According to Hacker, more and more Europeans are embracing the view that smoking a sanitized used pipe is no more disgusting than using silverware that has known other hands.
Pipe smoking is on the rise, he says, an increase that he attributes to the prohibitive cost of fine cigars and to the fact that a bowlful of memorable pipe tobacco will put you back 35 cents, once you’ve invested in a quality pipe.
Pipe collecting is also surging, as is the collecting of everything smoke-related, from ashtrays to humidors and rare cigars.
“Anything that is under attack by the government is going to have a bad-boy collectibility about it,” Hacker says.
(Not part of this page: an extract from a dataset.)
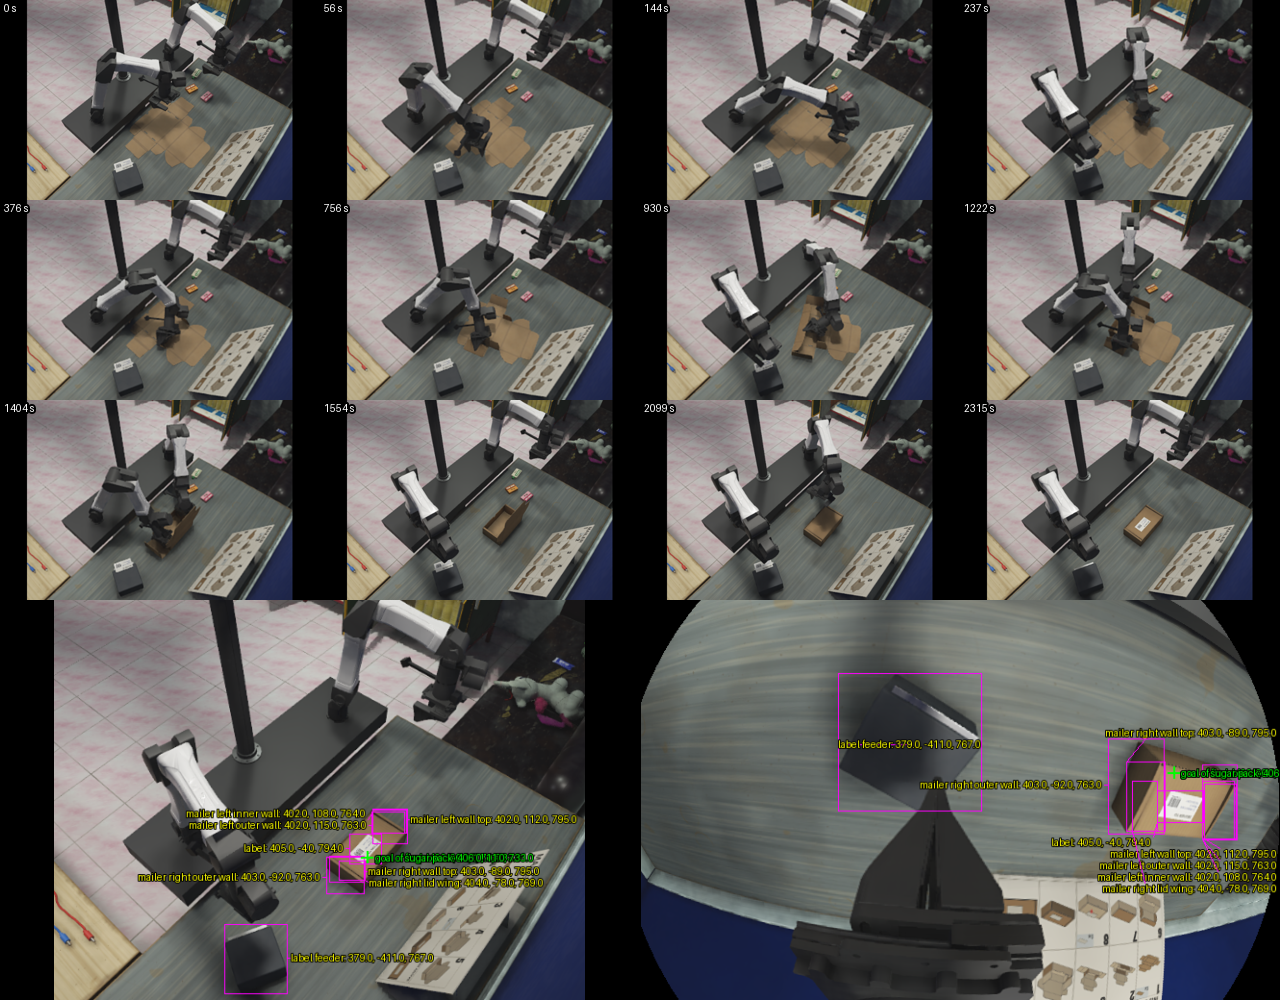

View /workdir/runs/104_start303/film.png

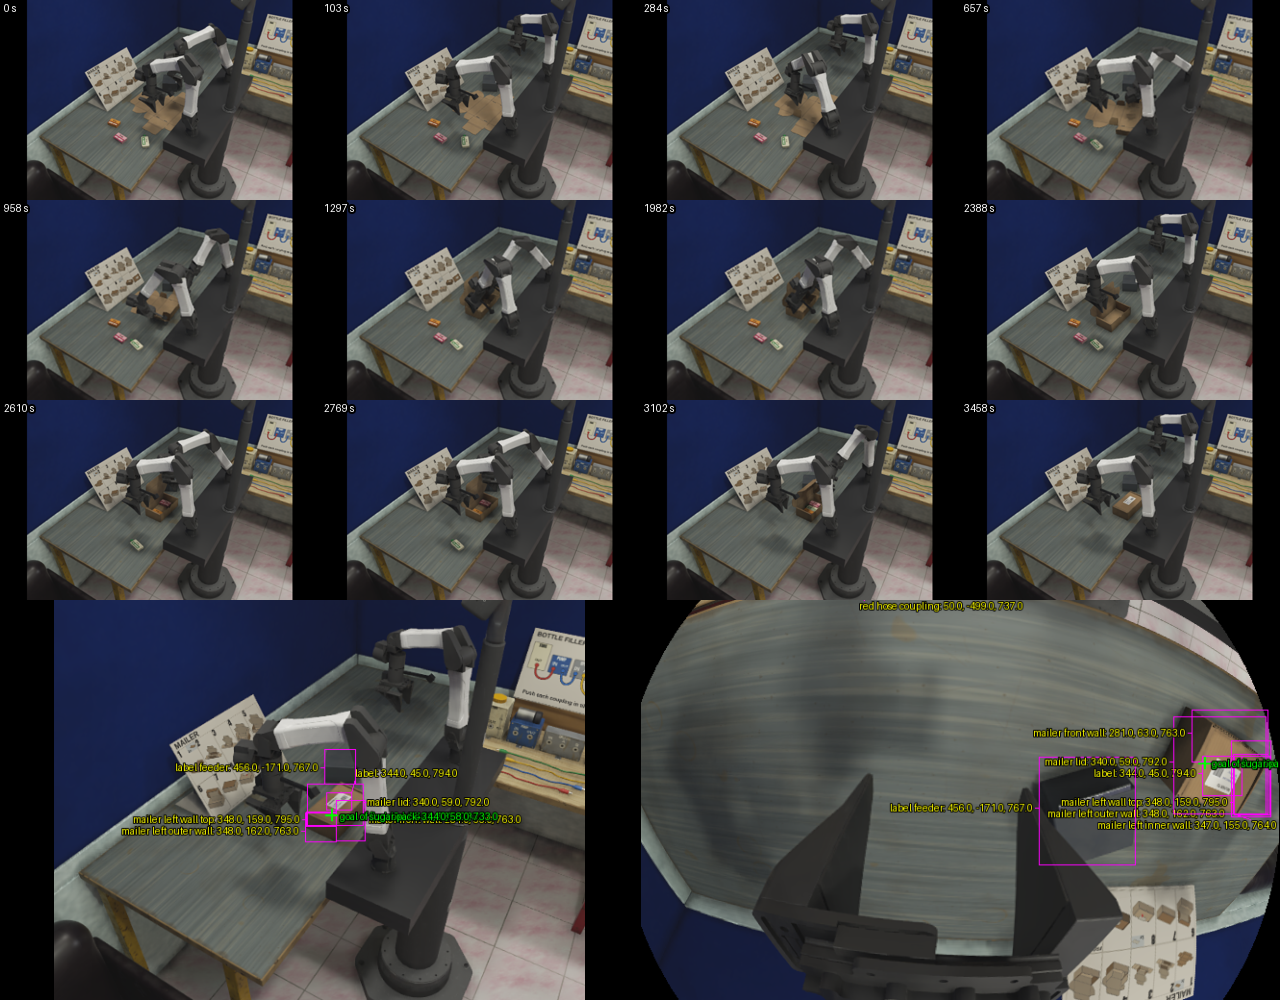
In addition, he speculates, “as we’re leaving the 20th century, people are looking for something to take with them as they enter the Brave New World.”
One of the joys of the profession Hacker has created for himself is the travel, all wonderfully tax deductible. Not long ago, he wandered through Scotland, searching for the perfect malt whiskey. That quest required a visit to Islay, a magical, fog-bound island that produces many of the finest smoky whiskeys.
“The spirits of the Druids are still patrolling the shoreline,” he says.
Hacker has also made seven trips to Cuba, which despite its desperate poverty retains its mystique as producer of the world’s finest cigars. On two occasions, he has met the most famous cigar aficionado of them all, Fidel Castro.
Once renowned for his fondness for Cohibas, Castro was said to have given up cigars in the mid-1980s. Castro was indeed abstinent when Hacker saw him in February of this year.
But that wasn’t true the first time Hacker met Castro. You can’t fool an educated nose.
“When I saw him in 1992,” Hacker recalls, “his clothes smelled of cigar smoke.”